Nonlinear Dynamic Response of an Axially Functionally Graded (AFG) Beam Resting on Nonlinear Elastic Foundation Subjected to Moving Load

In recent years, structures made of Functionally Graded materials (FGMs) are used in industries due to the continuously compositional variation of the constituents in FGMs along different directions. In order to develop FGMs, nonlinear vibration analysis to study dynamic behavior is needed. This study proposes nonlinear vibration analysis of a simply supported axially functionally graded (AFG) beam subjected to a moving harmonic load as an Euler-Bernoulli beam utilizing Green's strain tensor. Axial variation of material properties of the beam is based on the power law. The governing equations of motion are derived via Hamilton's principle. The Galerkin's method is implemented to reduce the nonlinear partial differential equations of the system to a number of nonlinear ordinary differential equations.

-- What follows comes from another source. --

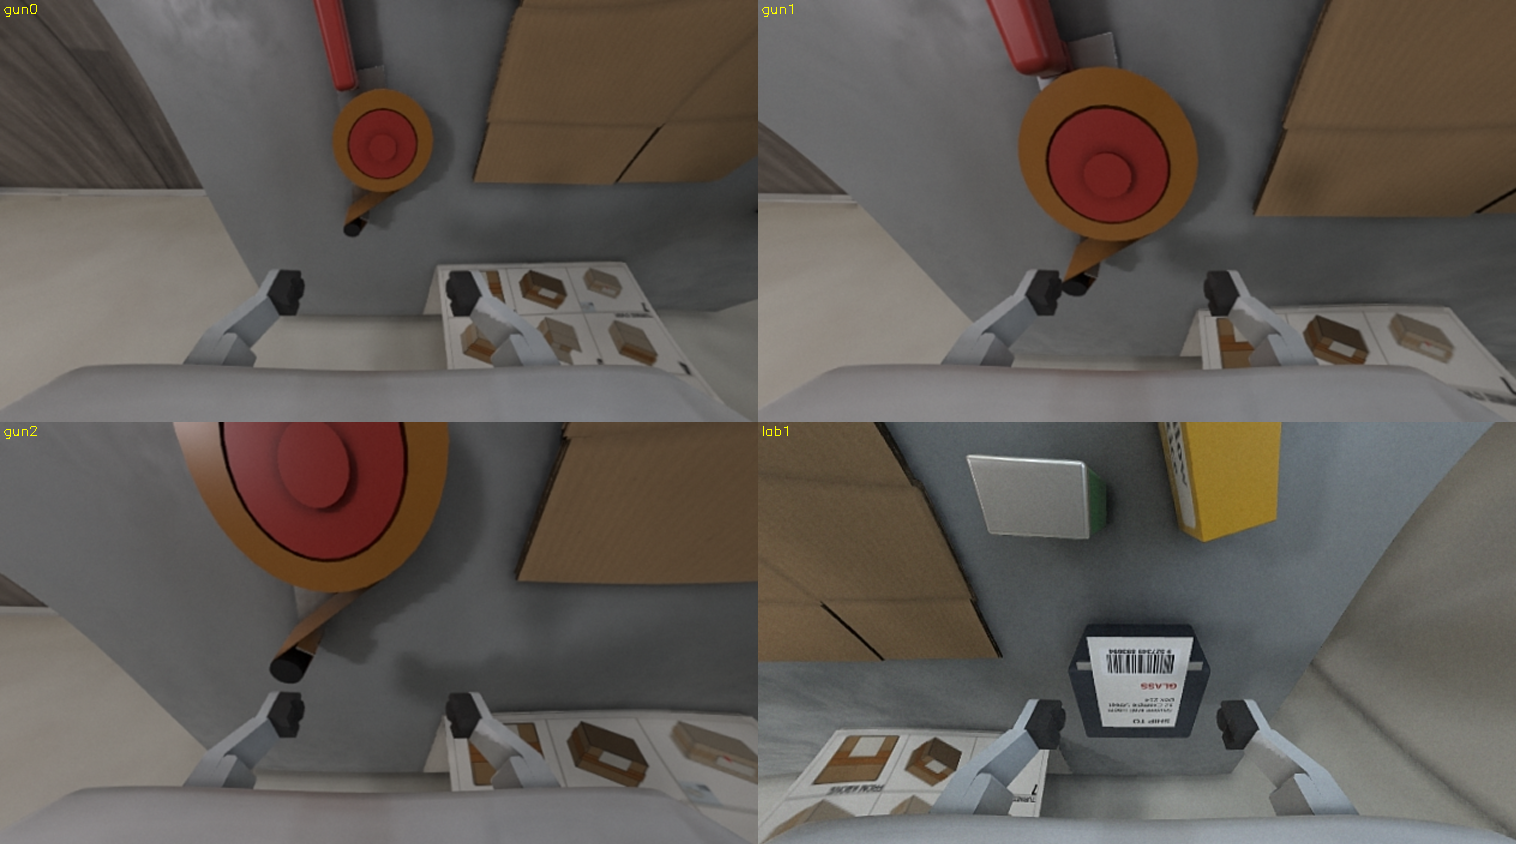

He's variational method is applied to obtain approximate analytical expressions for the nonlinear frequency and the nonlinear dynamic response of the AFG beam. The effect of some parameters such as the power index and stiffness coefficients, among others, on the nonlinear natural frequency has been investigated. The influence of above mentioned parameters as well as the velocity of the moving harmonic load on the nonlinear dynamic response has been studied. The results indicate that these parameters have a considerable effect on both nonlinear natural frequency and response amplitude.